Appena un anno a Trieste, alla testa di Generali, è stato sufficiente a metterlo con le spalle al muro, a dispetto della sua proverbiale capacità di galleggiamento. Ma l’instabilità al vertice della società, negli ultimi mesi, era diventato davvero eccessivo. Stamattina, nel corso di una riunione straordinaria del consiglio di amministrazione, gli è stata prospettata una mozione di sfiducia firmata da ben 10 consiglieri su 17. Compresi i due consiglieri con incarichi di primo piano: l’a.d di Mediobanca Alberto Nagel e del direttore generale della banca, Francesco Saverio Vinci. Più che un segnale, dunque, di cui l’inossidabile banchiere 75enne ha dovuto prendere atto. Dimettendosi.
In borsa, in pochi minuti, il titolo Generali è salito di quasi il 5%. Una prova inequivocabile della scarsa fiducia che “i mercati” ormai riservano a un certo modo di “fare banca” a ridosso del potere politico.

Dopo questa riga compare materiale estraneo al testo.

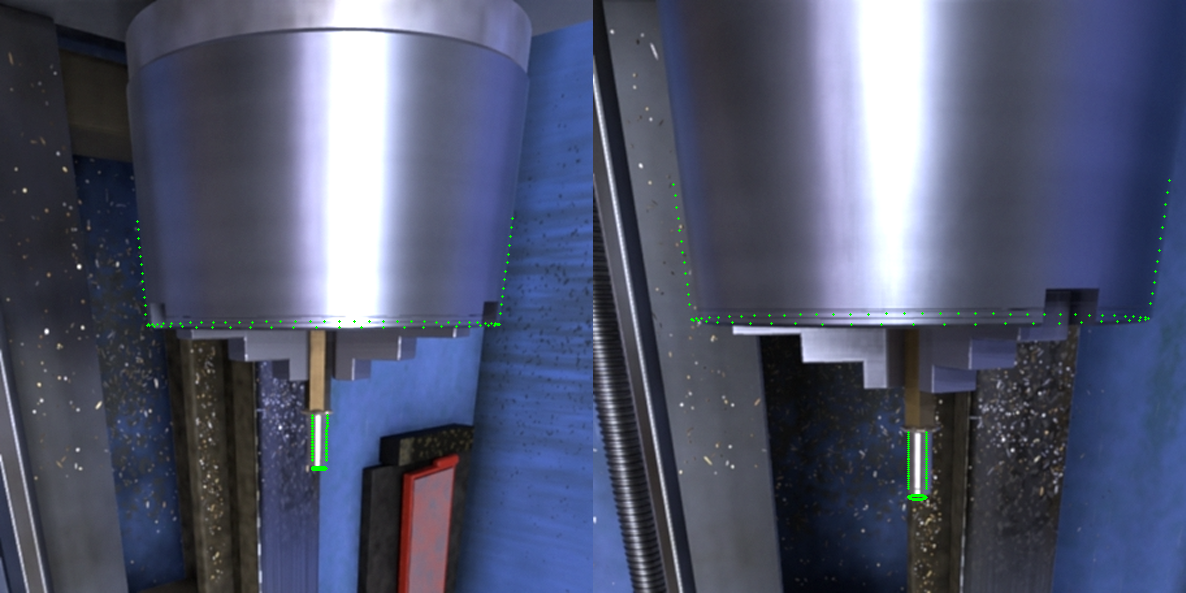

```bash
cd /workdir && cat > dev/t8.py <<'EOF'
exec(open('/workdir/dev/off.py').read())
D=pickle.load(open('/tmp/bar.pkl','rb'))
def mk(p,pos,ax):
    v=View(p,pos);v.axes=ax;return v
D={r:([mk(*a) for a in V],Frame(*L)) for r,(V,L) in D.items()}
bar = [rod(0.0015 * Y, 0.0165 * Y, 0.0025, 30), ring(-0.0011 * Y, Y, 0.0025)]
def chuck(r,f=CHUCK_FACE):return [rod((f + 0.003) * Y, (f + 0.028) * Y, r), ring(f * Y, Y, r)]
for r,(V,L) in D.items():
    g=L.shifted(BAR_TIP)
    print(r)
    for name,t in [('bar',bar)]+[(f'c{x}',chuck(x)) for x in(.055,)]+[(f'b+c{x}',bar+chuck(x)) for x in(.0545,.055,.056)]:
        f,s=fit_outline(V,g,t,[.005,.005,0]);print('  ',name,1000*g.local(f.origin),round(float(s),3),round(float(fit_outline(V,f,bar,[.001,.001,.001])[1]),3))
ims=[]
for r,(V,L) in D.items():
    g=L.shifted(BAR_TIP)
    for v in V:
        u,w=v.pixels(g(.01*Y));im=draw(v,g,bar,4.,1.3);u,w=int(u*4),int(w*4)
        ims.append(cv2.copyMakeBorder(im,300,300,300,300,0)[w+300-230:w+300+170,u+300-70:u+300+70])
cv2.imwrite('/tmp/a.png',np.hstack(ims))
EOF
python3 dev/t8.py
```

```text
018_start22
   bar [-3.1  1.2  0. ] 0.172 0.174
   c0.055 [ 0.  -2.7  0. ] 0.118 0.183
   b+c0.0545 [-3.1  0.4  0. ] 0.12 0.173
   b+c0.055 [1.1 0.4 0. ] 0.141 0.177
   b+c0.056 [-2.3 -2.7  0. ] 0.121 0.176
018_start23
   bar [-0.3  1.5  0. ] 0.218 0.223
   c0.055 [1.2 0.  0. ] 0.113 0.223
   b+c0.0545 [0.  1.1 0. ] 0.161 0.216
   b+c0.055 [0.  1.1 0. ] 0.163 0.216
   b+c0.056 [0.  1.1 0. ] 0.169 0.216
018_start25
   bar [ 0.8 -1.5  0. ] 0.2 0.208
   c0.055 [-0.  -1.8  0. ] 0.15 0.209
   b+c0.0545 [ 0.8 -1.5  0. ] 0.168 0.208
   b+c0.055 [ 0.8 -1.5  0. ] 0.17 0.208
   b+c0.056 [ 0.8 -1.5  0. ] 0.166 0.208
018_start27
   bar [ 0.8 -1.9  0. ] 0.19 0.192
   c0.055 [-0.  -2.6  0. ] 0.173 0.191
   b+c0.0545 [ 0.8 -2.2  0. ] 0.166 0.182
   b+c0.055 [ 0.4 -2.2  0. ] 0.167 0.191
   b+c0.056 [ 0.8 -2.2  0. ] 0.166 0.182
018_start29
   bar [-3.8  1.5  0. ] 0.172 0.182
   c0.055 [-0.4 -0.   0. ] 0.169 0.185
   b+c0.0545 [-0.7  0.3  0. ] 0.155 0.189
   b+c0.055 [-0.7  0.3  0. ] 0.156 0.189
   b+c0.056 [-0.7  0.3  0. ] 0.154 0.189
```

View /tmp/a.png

Nella riunione si diveva anche discutere del caso del vice presidente Bolloré, l’alleato francese che il 16 marzo si era rifiutato di votare il bilancio 2010. Anche lui sarebbe a un passo dalle dimissioni. Lo scontro tra i francesi (Bolloré è tra i primi azionisti di Mediobanca, a sua volta primo socio di Generali con il 14%) e gli altri del cda (Diego Della Valle, Lorenzo Pellicioli, i consiglieri indipendenti) era stato a un punto di rottura già a metà marzo. E Della Valle, da qualche tempo, non faceva mistero di disapprovare la gestione Geronzi. Si aggiungevano inn rapida successione le le dimissioni di Leonardo Del Vecchio (Luxottica) e Ana Patricia Botin (banca Santander, storico alleato di Generali).
Nella partita dovrebbe avere avuto un ruolo anche il ministro dell’economia, Giulio Tremonti, che solo un anno fa aveva favorito l’ascesa di Geronzi a Trieste. Il che apre un problema politico molto serio: Geronzi era ormai considerato “l’uomo di Gianni Letta” nella finanza, e quindi un fedelissimo di Berlusconi. Il fatto che Tremonti non si sia mosso per salvarlo – o, come dicono i maligni, che si sia dato da fare per “lasciarlo cadere” – potrebbe anche lasciar capire che il ministro dell’economia (e la Lega) non sono disposti ad andare in fondo insieme al Cavaliere.
Ma non si tratta certo di una “rivoluzione copernicana”. Né tantomeno “democratica”. In fondo, se il cda dovesse decidere per un interim provvisorio, il sostituto di Geronzi potrebbe essere addirittura Francesco Gaetano Caltagirone, vicario di Geronzi secondo la relazione di governance di Generali. Perlomeno fino all’assemblea di bilancio, già convocata a Trieste per il 30 aprile.